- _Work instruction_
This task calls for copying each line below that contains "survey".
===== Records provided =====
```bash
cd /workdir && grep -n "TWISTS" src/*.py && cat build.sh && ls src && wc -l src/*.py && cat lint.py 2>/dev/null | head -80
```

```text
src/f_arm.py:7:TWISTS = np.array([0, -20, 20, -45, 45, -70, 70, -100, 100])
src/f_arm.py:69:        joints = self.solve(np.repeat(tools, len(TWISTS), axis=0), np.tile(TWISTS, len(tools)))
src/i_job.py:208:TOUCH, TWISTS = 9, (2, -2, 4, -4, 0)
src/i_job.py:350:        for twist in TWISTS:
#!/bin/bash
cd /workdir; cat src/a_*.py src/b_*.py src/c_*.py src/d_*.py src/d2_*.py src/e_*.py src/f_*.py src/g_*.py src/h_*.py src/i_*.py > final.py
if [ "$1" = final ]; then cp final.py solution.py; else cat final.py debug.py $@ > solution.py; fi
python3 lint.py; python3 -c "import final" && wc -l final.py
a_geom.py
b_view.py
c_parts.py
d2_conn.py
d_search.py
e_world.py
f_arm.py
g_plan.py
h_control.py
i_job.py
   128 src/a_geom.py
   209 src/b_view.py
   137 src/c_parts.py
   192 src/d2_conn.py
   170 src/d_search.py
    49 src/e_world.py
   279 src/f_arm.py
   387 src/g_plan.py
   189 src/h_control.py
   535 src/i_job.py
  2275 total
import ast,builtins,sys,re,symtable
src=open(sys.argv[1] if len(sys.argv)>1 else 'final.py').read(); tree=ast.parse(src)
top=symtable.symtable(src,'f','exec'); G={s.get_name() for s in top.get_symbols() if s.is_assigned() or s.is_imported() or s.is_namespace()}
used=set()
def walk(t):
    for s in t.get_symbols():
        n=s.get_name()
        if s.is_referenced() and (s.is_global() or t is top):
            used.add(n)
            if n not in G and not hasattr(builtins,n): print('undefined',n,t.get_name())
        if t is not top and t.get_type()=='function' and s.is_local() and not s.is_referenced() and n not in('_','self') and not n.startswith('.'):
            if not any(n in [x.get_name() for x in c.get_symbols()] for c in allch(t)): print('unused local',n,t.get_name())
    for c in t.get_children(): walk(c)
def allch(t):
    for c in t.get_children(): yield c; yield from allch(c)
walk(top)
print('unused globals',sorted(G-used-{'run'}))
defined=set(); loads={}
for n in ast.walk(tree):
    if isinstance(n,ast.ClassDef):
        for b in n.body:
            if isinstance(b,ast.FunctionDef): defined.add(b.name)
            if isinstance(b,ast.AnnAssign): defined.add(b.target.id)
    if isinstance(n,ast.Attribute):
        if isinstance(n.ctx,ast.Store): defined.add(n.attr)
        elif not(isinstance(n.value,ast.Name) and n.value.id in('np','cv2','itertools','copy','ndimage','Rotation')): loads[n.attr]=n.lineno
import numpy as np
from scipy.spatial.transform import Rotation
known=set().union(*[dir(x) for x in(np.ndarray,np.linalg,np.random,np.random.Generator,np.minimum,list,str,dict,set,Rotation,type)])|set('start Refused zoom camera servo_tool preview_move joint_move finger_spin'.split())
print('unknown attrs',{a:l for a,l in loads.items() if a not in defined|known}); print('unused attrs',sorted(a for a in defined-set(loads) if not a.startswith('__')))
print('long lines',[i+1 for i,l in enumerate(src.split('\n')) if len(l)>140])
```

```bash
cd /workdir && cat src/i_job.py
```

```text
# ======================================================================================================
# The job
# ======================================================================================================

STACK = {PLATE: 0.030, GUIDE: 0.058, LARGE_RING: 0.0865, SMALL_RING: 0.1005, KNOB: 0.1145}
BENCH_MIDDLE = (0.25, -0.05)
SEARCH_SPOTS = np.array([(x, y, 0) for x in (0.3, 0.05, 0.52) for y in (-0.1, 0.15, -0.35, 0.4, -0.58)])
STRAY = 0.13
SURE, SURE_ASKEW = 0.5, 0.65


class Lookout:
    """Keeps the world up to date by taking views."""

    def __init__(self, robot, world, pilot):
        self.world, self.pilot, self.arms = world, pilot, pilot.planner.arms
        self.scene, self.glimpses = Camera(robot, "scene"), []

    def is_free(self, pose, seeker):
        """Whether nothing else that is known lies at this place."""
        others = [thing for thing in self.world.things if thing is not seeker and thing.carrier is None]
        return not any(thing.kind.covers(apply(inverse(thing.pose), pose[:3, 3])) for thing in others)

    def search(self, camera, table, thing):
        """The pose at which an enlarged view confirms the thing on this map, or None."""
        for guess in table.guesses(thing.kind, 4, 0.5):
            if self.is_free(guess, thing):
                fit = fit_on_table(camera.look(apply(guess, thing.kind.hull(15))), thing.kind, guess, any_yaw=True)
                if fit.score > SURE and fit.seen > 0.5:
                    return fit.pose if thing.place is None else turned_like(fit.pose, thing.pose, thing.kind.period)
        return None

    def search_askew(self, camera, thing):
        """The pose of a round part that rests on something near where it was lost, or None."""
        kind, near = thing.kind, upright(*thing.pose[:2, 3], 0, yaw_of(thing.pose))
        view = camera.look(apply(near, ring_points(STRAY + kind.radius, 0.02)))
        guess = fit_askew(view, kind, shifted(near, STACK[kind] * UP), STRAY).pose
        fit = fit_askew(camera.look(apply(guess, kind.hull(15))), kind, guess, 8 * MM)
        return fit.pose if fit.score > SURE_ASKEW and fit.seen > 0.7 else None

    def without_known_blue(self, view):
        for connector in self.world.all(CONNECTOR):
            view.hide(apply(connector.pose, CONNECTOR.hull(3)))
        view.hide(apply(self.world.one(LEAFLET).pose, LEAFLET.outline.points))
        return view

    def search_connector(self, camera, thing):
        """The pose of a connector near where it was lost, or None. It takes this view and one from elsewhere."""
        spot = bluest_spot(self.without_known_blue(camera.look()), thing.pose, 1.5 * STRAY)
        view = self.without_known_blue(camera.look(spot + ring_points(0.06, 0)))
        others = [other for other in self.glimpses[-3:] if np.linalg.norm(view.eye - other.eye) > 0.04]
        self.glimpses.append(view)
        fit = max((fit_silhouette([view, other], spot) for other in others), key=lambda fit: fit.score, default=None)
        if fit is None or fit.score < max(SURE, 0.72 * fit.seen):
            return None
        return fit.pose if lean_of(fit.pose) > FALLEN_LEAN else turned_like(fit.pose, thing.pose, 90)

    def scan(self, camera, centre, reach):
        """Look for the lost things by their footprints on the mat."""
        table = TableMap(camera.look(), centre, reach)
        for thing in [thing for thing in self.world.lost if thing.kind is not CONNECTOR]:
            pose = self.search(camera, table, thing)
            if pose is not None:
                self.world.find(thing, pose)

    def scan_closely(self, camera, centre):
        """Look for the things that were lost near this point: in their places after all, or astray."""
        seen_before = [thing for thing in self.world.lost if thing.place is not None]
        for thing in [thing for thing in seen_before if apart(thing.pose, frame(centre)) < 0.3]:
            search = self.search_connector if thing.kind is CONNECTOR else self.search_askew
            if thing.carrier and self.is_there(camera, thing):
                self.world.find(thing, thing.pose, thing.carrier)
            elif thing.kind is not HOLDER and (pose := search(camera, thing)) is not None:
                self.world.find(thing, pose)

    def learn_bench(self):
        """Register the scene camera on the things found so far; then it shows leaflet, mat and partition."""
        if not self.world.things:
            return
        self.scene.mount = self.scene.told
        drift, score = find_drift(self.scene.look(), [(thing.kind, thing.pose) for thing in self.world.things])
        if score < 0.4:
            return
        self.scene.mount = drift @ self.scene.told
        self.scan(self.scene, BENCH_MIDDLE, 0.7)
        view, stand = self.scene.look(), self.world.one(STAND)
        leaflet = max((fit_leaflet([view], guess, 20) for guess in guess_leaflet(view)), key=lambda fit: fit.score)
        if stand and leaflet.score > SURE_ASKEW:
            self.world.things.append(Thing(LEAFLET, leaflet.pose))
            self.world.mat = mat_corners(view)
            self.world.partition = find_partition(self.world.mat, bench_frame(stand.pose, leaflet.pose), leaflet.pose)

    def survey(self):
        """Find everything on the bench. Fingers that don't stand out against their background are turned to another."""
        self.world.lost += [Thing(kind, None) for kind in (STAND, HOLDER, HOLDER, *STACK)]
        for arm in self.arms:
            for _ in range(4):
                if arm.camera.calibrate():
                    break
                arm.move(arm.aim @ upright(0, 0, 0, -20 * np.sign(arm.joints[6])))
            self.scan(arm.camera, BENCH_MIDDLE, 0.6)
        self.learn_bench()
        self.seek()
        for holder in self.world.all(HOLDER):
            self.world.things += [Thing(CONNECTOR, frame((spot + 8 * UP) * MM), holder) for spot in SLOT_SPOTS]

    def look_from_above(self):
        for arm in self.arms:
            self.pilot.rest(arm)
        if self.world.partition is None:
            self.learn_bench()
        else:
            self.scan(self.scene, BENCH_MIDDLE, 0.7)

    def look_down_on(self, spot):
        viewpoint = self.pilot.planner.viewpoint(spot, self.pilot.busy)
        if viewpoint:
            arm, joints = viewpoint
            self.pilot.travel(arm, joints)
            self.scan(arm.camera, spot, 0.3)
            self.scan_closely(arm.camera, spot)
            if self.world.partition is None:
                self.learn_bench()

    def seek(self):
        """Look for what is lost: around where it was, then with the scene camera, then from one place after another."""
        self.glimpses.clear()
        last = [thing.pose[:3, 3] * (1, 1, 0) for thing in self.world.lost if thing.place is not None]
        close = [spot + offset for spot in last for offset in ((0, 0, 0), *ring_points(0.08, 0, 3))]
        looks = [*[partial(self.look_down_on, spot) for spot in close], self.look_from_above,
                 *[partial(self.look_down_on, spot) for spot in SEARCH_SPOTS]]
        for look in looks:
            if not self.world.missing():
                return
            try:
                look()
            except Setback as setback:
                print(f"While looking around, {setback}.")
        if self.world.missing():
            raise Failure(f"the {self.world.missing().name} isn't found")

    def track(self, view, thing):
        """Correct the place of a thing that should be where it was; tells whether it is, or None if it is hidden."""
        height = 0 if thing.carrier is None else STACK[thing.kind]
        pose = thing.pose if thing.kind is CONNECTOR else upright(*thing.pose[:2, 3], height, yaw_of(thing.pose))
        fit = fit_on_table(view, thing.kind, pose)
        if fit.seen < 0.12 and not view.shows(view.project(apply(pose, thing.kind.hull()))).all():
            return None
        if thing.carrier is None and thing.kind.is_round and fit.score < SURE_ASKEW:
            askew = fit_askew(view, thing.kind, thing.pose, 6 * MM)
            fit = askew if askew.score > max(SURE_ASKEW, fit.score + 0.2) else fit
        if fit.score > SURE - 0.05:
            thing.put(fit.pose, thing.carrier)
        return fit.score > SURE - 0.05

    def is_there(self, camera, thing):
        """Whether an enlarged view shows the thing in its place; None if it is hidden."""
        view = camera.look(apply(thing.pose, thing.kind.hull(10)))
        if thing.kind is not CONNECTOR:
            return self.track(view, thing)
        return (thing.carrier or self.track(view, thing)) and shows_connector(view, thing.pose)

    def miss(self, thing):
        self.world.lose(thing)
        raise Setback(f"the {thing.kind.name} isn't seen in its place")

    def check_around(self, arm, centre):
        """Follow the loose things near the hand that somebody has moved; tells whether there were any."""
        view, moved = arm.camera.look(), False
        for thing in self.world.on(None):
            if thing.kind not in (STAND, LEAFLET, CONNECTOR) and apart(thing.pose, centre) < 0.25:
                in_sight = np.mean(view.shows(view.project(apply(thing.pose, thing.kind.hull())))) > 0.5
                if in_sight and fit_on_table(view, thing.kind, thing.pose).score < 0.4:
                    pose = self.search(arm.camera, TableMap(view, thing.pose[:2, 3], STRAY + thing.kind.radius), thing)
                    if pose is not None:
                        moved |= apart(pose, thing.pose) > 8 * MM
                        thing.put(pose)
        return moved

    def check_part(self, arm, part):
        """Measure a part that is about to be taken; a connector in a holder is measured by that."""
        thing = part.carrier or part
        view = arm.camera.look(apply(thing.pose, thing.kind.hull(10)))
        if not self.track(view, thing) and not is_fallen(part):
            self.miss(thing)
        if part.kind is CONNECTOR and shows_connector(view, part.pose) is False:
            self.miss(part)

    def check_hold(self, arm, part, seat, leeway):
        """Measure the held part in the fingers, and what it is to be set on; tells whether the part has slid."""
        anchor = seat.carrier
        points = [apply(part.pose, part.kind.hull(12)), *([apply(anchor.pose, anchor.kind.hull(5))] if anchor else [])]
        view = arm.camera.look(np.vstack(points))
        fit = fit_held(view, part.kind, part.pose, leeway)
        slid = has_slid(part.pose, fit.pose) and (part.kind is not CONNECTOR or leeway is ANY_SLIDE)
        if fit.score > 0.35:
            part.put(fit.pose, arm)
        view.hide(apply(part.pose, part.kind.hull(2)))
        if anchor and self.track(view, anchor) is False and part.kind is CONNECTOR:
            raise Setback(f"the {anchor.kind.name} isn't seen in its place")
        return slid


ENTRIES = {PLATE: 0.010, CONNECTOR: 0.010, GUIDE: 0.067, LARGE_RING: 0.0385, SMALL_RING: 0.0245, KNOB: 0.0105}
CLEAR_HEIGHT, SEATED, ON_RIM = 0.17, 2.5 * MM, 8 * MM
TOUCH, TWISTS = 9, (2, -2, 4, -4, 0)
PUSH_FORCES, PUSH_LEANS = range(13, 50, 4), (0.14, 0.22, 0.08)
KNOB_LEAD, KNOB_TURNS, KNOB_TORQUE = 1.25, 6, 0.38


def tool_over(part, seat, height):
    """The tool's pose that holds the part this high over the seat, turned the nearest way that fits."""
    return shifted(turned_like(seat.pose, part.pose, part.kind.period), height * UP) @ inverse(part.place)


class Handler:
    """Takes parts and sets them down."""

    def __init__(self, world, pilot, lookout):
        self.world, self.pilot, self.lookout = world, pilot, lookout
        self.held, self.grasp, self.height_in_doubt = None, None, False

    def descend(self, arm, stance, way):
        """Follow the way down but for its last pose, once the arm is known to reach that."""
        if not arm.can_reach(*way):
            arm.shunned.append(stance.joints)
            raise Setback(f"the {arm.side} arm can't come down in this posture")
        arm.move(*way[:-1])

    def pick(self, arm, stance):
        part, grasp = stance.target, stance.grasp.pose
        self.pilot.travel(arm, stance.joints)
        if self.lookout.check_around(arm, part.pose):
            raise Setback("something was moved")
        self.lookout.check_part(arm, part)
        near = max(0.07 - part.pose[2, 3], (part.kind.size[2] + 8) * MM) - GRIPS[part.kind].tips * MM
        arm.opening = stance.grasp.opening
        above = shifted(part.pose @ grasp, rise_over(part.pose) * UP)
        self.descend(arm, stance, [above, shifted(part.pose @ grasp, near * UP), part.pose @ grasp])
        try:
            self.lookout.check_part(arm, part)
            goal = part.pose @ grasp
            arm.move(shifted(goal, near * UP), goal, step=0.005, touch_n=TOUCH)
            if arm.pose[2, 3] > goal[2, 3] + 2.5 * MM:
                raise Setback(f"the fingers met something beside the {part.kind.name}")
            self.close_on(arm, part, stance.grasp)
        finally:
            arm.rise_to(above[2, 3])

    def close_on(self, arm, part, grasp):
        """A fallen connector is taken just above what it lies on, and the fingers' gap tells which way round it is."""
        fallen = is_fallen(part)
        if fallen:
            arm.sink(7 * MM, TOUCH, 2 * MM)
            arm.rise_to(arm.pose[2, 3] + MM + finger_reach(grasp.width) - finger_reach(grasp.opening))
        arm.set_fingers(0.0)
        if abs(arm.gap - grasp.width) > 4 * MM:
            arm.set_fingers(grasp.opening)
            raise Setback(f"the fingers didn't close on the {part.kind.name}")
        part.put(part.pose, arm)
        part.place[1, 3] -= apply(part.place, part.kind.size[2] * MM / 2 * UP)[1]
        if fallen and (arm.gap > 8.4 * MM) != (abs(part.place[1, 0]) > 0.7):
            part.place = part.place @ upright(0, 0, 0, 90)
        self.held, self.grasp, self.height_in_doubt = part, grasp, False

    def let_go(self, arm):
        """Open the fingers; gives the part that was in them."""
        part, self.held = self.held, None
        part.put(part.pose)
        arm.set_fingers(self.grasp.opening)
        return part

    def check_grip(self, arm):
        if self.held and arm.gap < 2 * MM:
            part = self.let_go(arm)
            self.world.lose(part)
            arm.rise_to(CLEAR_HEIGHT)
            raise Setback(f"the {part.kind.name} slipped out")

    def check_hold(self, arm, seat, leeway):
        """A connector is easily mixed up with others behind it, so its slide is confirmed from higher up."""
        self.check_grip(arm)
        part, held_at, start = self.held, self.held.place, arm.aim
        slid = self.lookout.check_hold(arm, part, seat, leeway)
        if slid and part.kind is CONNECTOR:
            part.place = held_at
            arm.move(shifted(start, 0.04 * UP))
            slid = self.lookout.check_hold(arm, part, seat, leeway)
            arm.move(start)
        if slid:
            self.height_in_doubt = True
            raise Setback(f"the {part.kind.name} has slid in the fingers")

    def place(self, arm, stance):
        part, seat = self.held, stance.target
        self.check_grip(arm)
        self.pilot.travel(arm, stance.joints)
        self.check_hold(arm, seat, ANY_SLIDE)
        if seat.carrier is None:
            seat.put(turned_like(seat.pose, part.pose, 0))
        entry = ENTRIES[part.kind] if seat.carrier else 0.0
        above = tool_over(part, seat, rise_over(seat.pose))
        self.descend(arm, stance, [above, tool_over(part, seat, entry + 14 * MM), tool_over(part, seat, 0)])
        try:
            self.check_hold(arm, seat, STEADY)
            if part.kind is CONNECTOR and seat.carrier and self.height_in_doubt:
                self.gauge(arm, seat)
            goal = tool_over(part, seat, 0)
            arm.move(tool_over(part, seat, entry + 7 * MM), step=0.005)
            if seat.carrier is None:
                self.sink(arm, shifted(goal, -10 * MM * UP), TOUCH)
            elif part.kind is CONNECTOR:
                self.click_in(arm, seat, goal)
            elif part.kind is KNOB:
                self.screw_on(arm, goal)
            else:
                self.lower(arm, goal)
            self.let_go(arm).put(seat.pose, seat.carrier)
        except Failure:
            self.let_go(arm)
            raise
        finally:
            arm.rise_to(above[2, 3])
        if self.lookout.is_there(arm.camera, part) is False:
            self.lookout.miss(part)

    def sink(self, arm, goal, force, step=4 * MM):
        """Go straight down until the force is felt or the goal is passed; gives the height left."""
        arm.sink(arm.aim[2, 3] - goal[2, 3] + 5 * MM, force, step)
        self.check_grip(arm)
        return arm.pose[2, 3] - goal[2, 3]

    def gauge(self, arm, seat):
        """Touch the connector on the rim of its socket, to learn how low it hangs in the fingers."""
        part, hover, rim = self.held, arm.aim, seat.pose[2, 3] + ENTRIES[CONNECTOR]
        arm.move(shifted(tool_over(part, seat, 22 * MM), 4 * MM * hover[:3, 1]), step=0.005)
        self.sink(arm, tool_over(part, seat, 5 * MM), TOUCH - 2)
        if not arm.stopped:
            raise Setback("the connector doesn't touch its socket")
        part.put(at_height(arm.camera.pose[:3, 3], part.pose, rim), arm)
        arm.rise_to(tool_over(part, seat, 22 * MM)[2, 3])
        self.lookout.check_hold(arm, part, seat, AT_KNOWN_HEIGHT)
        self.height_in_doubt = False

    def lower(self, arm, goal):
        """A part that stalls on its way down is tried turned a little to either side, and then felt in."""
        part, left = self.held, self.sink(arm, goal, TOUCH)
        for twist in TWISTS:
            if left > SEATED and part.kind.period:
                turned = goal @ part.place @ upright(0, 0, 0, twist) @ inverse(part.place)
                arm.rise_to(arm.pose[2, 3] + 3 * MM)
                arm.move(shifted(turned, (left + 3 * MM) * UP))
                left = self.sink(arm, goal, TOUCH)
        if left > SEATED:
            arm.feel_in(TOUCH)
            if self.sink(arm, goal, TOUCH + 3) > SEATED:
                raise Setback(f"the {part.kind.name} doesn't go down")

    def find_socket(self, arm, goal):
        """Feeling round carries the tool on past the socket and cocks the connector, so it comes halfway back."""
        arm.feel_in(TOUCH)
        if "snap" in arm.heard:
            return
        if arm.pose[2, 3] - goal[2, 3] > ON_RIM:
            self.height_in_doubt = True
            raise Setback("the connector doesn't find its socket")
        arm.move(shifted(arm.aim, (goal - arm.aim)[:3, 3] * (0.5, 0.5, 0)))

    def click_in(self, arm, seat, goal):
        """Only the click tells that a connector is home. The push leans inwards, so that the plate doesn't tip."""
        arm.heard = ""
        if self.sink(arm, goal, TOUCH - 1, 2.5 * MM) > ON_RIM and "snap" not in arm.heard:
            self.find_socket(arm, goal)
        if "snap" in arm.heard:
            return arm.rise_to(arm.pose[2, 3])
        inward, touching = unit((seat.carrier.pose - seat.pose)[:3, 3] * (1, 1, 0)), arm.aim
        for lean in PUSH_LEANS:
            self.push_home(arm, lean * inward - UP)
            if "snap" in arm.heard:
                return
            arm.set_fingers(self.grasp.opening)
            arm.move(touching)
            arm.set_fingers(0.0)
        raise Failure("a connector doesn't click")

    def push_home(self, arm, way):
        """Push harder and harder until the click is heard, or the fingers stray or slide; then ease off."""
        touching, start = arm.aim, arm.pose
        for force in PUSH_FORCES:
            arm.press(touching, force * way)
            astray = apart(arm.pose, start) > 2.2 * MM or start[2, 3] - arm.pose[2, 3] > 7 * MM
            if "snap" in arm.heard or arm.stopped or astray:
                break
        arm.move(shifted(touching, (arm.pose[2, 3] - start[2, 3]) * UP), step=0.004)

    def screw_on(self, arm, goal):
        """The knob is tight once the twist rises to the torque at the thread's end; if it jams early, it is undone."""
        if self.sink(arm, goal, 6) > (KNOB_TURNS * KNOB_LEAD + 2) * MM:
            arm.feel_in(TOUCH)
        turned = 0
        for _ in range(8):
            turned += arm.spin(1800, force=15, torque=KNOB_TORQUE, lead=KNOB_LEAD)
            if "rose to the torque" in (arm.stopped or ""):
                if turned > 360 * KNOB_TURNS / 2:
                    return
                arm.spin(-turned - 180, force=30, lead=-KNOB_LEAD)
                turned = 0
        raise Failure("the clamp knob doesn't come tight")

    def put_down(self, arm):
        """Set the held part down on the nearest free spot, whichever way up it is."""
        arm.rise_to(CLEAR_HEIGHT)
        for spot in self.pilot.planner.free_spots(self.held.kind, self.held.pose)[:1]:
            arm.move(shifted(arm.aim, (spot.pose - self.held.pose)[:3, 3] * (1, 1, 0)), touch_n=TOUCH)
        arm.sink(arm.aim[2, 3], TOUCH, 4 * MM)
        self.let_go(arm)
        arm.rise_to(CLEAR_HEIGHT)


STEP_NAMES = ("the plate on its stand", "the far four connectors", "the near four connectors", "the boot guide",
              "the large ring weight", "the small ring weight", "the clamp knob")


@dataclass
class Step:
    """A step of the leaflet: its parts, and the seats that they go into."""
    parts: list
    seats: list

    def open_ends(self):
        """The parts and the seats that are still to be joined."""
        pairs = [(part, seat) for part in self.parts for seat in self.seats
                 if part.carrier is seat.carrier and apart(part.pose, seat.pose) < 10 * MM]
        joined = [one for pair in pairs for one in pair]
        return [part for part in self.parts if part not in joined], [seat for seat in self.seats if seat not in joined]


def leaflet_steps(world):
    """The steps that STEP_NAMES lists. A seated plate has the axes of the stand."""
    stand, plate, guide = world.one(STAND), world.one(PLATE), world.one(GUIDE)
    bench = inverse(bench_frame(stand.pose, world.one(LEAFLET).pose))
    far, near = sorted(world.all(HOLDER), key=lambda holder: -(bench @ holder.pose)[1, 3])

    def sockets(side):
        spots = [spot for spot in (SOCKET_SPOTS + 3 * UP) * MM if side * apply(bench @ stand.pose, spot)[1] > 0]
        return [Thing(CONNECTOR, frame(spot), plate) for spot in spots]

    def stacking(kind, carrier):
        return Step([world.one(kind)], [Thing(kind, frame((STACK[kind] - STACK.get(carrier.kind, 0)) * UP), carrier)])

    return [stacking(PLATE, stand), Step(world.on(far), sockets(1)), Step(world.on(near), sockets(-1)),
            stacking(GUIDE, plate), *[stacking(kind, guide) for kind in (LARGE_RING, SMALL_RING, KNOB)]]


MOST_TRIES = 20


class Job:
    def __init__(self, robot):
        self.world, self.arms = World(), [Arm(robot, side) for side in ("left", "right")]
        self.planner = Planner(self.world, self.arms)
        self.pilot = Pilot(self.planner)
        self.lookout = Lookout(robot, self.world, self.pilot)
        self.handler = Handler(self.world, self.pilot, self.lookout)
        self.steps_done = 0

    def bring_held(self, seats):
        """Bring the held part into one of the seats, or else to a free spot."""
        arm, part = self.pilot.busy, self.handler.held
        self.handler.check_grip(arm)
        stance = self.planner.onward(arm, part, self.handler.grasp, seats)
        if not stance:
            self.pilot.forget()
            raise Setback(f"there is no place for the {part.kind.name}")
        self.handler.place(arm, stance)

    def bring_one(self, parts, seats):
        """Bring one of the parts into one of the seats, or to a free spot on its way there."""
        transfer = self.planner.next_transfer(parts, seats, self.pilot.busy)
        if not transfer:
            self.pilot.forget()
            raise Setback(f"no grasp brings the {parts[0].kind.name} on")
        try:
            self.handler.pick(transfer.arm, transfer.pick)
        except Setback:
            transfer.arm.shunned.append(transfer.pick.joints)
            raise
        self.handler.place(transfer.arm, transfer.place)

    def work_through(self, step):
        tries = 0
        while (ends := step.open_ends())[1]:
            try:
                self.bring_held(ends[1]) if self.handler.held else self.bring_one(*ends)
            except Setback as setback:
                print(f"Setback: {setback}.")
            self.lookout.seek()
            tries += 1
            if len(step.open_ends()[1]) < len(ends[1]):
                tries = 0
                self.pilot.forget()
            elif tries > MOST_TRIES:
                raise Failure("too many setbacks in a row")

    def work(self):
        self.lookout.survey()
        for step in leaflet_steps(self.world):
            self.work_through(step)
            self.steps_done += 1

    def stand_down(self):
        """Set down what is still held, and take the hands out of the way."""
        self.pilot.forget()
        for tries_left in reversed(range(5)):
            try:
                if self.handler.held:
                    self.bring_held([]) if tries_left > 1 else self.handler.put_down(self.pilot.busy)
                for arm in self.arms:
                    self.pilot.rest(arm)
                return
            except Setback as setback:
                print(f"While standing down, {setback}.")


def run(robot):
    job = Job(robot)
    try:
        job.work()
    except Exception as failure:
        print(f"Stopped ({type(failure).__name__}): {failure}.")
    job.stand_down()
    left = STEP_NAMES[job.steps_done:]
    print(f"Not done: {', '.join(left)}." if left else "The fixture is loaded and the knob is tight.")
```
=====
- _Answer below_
    def survey(self):
        self.lookout.survey()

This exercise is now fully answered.